Наряду с бандитами, иногда в союзе с ними, образованные русские тоже осваивали новые капиталистические профессии — банкиров, аудиторов, консультантов. Этот растущий средний класс обнаружил, что наконец-то он может позволить себе то, что средний класс на Западе принимает как нечто само собой разумеющееся, — приличные ванные в своих квартирах, хорошее образование для своих детей, машину, иногда отдых за границей. Путешествовать за рубежом уезжало все большее число русских — от полумиллиона в 1991 году до почти 20 миллионов пятью годами позже. Среди них были отнюдь не только богатые «новые русские» и члены их семей. Матери, принадлежавшие к среднему классу, водили своих детей по музеям Европы. Рабочие из Сибири посещали своих английских зятьев и невесток. Старая политика закрытых дверей, целью которой было оградить русских от заразы внешнего мира, вела к застою. Теперь она волей-неволей была упразднена. Несмотря на финансовый крах 1998 года, новый средний класс оказался более выносливым и стойким, чем ожидали многие. Официальная статистика утверждала, что к 2001 году к этому классу принадлежало более трети населения России.
И все-таки у одного слоя русского общества была своя особая причина для печали. Интеллигенция жаловалась, что старая русская культура умирает: ее захлестывает поток дешевого американского импорта. В конце 1997 года Даниил Гранин с грустью писал, что двухсотлетней истории русской интеллигенции приходит конец. При любых трудностях русская интеллигенция хранила нравственные принципы чести, доброты, добросовестности в труде, порядочности. Но «демократические» политики, которых она поддержала в 1989 году, больше в ней не нуждались: им нужны были банкиры. Интеллигенция больше не была ориентиром и утратила свою функцию. Гранин опасался, что Россию ожидает судьба других государств, где нет интеллигенции, а есть лишь сборище интеллектуалов[93].
В условиях нового плюрализма роль интеллигенции как морального рупора нации и источника альтернативных идей неизбежно должна была уменьшиться. Щедро субсидируемые прежде научные и культурные учреждения перестали при Ельцине получать государственные дотации. Однако после унылого спада музыка, театр и кино начали неожиданно процветать. Русские певцы завоевали оперные залы всего мира. Зрители вновь устремились в театры, чтобы посмотреть авангардные спектакли, которые в советское время были бы запрещены. Старые государственные издательства лопнули, и официально одобряемые авторы уже не могли рассчитывать на издание своих сочинений тиражом в десятки и сотни тысяч экземпляров. Однако по всей стране стали возникать маленькие коммерческие издательства. Пособия для изучения иностранных языков, ведения деловых операций непрерывным потоком сходили с печатных станков. К последнему году существования Советского Союза появилось около 1500 владельцев подобных издательств. К концу 90-х годов это число увеличилось до 12 000. В огромном количестве издавались не только порнография и детективные романы, но и классическая и современная литература. В забитых книгами магазинах всегда толпились покупатели. Умелые и находчивые авторы, не являвшиеся больше совестью нации, начали выпускать литературу хорошего качества, умеренно серьезную. Новый средний класс с восторгом на нее набросился. Русская культура обретала новую жизнь, не теряя своего прежнего острого своеобразия.

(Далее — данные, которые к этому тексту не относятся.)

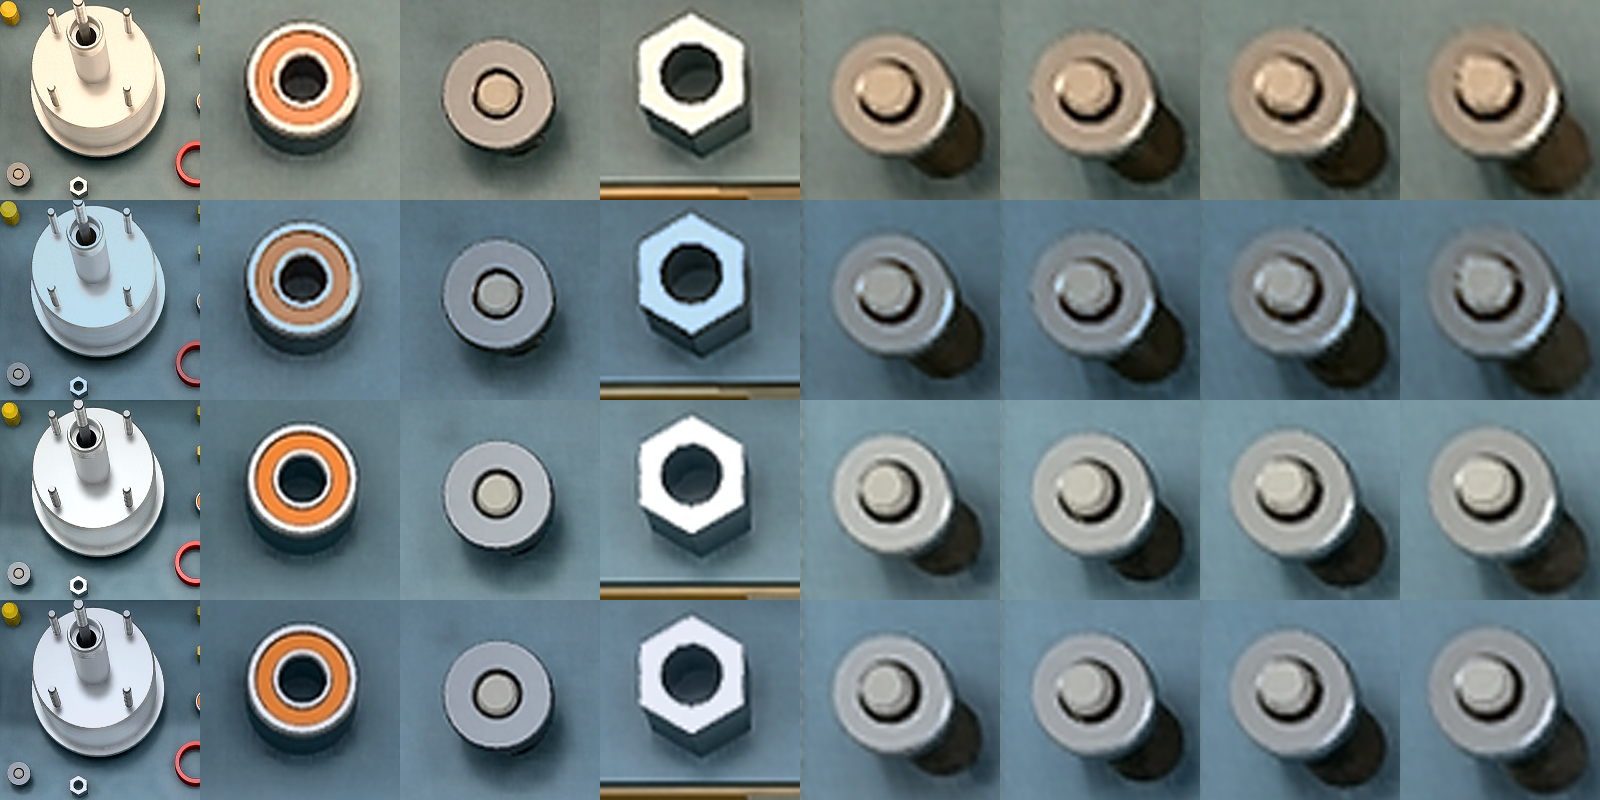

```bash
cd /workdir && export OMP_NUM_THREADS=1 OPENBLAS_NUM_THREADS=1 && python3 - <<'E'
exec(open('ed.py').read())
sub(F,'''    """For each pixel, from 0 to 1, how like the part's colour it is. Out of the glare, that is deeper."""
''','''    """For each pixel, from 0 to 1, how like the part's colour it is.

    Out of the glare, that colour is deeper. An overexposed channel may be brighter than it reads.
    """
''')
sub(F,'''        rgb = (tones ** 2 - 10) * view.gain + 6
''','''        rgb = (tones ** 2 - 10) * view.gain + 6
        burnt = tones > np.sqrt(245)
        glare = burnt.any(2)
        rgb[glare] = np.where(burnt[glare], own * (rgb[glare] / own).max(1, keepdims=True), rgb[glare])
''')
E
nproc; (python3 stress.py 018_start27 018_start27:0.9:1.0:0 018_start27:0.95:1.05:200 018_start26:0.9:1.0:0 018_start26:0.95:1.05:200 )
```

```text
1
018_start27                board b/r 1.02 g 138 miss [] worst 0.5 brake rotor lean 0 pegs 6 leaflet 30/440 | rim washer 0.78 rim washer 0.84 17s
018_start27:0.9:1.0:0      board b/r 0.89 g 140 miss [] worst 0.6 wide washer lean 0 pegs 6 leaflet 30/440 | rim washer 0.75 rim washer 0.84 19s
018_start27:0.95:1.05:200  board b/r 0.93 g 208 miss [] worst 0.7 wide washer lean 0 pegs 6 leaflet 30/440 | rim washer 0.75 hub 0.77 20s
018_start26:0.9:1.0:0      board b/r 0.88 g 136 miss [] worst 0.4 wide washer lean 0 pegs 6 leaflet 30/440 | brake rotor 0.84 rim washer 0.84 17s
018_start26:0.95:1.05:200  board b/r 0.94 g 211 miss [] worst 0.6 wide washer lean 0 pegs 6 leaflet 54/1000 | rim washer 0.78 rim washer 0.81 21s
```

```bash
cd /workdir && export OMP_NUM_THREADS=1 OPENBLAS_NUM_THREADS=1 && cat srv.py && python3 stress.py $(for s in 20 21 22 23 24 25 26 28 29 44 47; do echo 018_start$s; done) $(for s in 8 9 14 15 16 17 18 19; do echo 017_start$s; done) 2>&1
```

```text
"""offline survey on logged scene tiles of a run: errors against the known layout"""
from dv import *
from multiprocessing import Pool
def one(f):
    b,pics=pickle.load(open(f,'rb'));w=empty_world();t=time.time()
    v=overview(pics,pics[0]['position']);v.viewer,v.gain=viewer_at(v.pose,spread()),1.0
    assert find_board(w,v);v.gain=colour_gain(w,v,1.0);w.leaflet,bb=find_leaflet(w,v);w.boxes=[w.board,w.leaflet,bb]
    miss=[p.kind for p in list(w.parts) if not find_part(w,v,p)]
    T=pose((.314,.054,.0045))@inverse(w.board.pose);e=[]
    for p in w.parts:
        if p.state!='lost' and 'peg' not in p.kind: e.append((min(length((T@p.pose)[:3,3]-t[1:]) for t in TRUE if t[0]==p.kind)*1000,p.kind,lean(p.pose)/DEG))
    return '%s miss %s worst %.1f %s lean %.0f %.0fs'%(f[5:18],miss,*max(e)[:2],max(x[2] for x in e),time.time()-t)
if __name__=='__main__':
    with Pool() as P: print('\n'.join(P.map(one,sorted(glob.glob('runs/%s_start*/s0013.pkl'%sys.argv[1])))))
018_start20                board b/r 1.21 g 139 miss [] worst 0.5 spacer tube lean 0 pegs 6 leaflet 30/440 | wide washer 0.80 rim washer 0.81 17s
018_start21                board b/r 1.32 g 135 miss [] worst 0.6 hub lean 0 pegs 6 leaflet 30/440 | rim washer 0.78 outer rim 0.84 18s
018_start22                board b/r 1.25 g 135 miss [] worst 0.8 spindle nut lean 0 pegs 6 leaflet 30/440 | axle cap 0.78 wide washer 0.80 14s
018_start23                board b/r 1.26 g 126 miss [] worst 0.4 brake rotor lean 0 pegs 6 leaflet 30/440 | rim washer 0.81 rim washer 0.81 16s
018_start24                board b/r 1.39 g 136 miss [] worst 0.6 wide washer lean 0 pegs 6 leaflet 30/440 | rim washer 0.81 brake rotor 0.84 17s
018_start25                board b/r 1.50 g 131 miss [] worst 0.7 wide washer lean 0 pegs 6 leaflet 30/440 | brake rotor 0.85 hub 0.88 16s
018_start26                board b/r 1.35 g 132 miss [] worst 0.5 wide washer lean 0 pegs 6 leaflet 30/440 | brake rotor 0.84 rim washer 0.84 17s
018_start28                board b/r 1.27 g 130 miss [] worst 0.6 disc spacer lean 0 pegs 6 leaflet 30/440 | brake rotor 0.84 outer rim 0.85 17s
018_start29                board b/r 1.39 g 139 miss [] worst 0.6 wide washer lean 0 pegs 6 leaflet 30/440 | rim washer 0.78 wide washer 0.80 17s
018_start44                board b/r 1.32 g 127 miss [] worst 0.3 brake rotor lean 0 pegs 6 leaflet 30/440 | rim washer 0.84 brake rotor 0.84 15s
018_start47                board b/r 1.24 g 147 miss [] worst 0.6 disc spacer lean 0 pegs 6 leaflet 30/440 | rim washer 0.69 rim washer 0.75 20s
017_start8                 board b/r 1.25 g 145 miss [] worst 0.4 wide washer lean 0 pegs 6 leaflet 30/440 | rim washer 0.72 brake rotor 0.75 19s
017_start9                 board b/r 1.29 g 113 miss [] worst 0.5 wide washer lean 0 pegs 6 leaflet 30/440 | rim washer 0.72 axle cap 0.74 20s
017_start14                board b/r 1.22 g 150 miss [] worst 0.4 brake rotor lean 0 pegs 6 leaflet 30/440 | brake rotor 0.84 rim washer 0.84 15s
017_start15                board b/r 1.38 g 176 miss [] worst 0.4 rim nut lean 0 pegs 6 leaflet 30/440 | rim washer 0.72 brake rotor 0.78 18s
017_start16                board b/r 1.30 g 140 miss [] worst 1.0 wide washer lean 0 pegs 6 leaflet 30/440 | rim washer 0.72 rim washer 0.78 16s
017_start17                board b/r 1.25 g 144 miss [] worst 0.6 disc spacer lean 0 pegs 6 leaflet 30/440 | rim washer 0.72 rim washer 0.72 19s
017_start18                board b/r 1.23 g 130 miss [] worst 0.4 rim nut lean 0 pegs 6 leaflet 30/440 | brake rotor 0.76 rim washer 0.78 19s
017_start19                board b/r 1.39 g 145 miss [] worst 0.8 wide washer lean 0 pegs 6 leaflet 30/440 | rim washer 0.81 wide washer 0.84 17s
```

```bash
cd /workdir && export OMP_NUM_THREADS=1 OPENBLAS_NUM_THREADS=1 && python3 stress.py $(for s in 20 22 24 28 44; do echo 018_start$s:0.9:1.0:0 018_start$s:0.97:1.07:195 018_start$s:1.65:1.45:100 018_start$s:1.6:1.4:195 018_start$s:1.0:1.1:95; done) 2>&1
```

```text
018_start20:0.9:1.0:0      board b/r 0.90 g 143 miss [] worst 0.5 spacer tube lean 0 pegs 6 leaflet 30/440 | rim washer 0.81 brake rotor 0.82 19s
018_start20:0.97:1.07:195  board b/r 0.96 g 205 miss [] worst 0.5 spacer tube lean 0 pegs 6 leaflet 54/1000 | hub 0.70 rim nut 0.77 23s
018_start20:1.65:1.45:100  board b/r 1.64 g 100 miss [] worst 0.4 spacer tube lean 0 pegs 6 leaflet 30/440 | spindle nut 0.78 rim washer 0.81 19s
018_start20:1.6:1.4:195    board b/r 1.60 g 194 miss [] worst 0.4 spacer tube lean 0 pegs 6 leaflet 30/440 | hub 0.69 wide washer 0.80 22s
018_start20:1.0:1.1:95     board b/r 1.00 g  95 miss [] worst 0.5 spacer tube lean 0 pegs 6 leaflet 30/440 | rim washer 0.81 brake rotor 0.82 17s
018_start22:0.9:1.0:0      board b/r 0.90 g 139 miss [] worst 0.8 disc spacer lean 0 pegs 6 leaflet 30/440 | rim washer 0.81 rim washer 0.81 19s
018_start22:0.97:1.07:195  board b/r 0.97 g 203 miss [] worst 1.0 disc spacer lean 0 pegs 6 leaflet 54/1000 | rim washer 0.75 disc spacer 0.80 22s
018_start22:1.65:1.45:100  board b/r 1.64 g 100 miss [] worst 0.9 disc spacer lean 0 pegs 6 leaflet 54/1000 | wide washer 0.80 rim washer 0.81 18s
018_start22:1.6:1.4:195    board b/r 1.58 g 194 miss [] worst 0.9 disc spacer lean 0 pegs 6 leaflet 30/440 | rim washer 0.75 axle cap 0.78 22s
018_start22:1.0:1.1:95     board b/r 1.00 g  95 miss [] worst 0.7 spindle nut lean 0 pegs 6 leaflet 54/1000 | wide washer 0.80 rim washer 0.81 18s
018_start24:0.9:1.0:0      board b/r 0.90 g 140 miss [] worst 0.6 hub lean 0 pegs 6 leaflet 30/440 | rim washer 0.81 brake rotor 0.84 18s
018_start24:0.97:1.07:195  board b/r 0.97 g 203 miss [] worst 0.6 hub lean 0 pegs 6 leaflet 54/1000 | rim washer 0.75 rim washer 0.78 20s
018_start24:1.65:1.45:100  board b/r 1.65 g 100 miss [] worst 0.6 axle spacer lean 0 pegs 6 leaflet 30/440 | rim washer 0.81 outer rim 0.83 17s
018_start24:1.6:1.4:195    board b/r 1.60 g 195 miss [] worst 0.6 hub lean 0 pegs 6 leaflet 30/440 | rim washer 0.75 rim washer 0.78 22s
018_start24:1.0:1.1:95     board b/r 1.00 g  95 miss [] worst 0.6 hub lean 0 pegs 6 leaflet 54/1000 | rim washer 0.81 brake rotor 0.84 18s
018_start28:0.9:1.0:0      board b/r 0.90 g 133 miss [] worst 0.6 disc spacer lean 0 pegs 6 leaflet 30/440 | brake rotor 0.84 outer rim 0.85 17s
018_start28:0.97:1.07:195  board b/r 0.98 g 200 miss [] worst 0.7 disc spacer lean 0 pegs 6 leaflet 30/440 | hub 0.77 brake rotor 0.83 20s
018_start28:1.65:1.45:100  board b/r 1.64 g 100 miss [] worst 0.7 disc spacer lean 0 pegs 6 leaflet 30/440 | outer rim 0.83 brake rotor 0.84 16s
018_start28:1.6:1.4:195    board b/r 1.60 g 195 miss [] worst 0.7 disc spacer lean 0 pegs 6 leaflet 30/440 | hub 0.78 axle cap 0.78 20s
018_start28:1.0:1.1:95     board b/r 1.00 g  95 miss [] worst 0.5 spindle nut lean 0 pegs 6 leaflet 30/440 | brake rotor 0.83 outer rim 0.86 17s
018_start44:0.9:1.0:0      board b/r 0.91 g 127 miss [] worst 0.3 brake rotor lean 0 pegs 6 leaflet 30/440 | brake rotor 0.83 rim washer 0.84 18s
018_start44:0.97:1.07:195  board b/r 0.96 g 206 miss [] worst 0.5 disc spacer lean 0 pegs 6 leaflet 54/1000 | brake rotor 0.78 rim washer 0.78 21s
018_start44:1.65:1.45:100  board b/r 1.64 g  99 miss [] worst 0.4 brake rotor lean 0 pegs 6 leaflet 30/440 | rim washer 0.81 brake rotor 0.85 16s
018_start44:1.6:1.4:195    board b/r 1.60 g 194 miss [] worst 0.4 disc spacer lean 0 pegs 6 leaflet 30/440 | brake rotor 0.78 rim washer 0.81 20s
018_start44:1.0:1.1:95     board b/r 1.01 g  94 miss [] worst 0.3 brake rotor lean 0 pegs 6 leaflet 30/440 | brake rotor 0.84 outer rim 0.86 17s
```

Русские, естественно, не видели большой пользы в бесконечном и беспощадном самобичевании. Однако наиболее вдумчивые из них явно страдали от того, что в русской истории было много такого, чем трудно было гордиться, что в большинстве областей западное общество добилось большего успеха, чем Россия. «Слово «Россия», — писал в свое время американский дипломат и историк Джордж Кеннан, — на самом деле не означает существование национального общества, которому суждено знать могущество и величие, — оно означает всего лишь непреодолимое пространство всяческих напастей, нищеты, неумелости и грязи»[94].
94
Замечания Дж. Кеннана по поводу русской грязи содержатся в его обзоре «Россия — семь лет спустя», написанном в 1994 году; обзор был опубликован в виде приложения к его «Memoirs 1925–1950» (Boston, 1967, p. 505).